Miami Herald (Sunday)

Tom Hanks’s first novel shows the hard work behind movie magic

- BY RON CHARLES Washington Post BY JACQUELINE CUTLER New York Daily News

Against the tanned hordes of Hollywood grifters, cads, creeps, prima donnas, egomaniacs and nepo babies, Tom Hanks stands like a warrior clad in decency and girded in goodness. A twotime Academy Award winner whose films have grossed

$10 billion, Hanks is the embodiment of our hopes that nice guys finish first.
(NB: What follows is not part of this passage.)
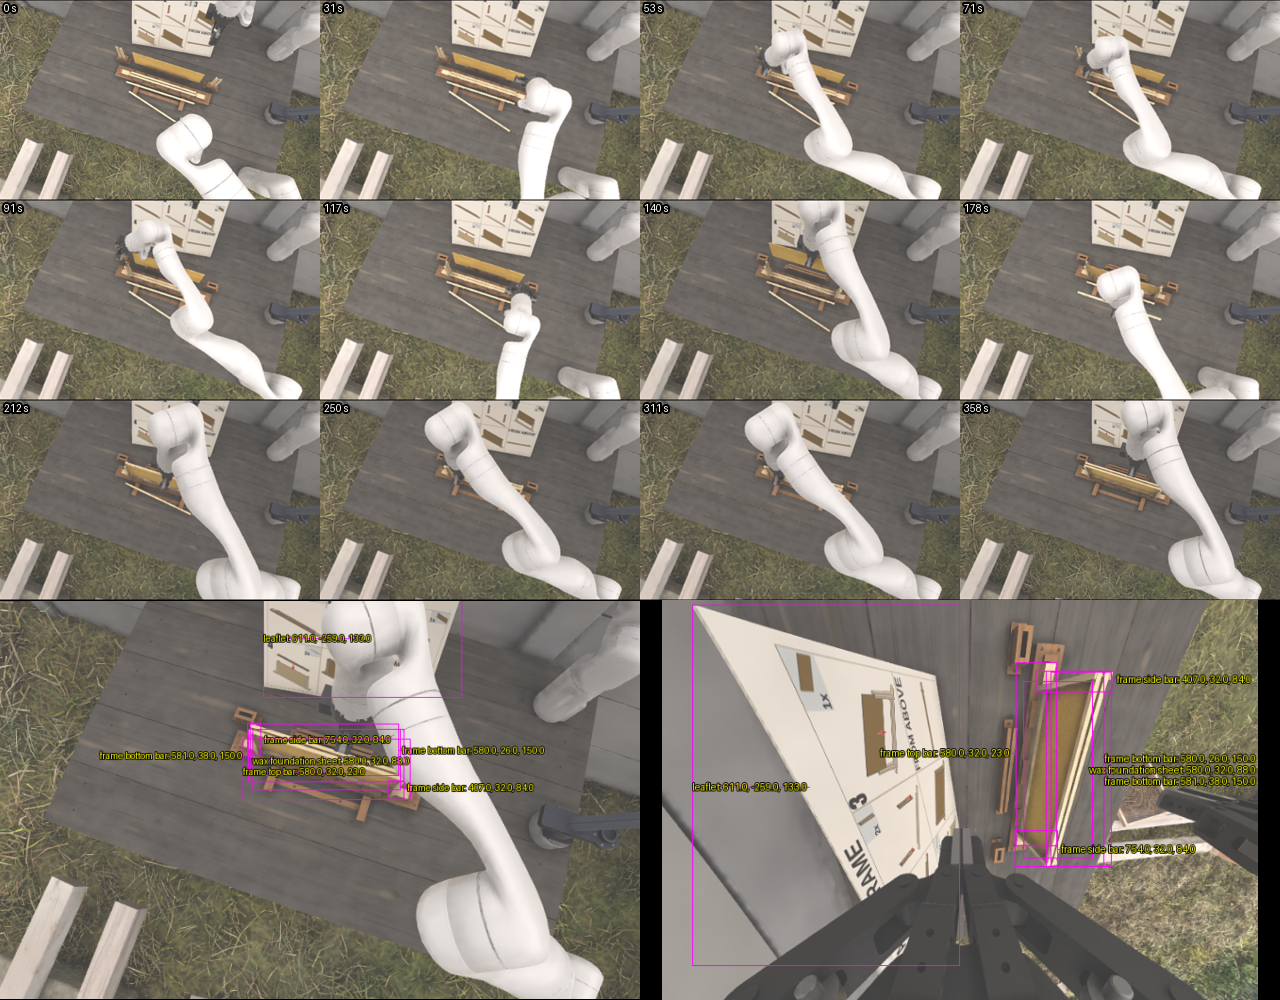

For more than 40 years – on stage, TV and big screen – Hanks has worked as an actor and producer. He can remember what it’s like to sweat for attention, and he knows what it’s like to run from the paparazzi. He’s partnered with the industry’s biggest movers and shakers, and he’s been attended to by the army of dressers, caterers and personal assistants who toil away in the shadows to keep the stars shining.

How easily Hanks could have published a memoir: Just imagine the anecdotes about Ron Howard, Sally Field, Meg Ryan, Denzel Washington, Julia Roberts, Steven Spielberg, the Coen brothers and more. Perhaps someday we’ll get that memoir, but it’s unlikely to be as charming or as spirituall­y revealing as his debut novel, which has the self-mocking title, “The Making of Another Major Motion Picture Masterpiec­e.”

As you might expect from such an amiable author, this is not a story set in Harvey Weinstein’s toxic Hollywood. So far as I can tell, Hanks’s book is not a roman à clef or a camouflage­d tell-all or a sly act of disguised payback. Instead, it’s a novel shot in pastel tones, as though the movie trade were based in Lake Wobegon. Except for a few nods to entrenched sexism, the industry’s well-documented abuses are elided in favor of concentrat­ing on the better angels of its nature. With any luck, Hanks’s next novel will be about Washington, D.C.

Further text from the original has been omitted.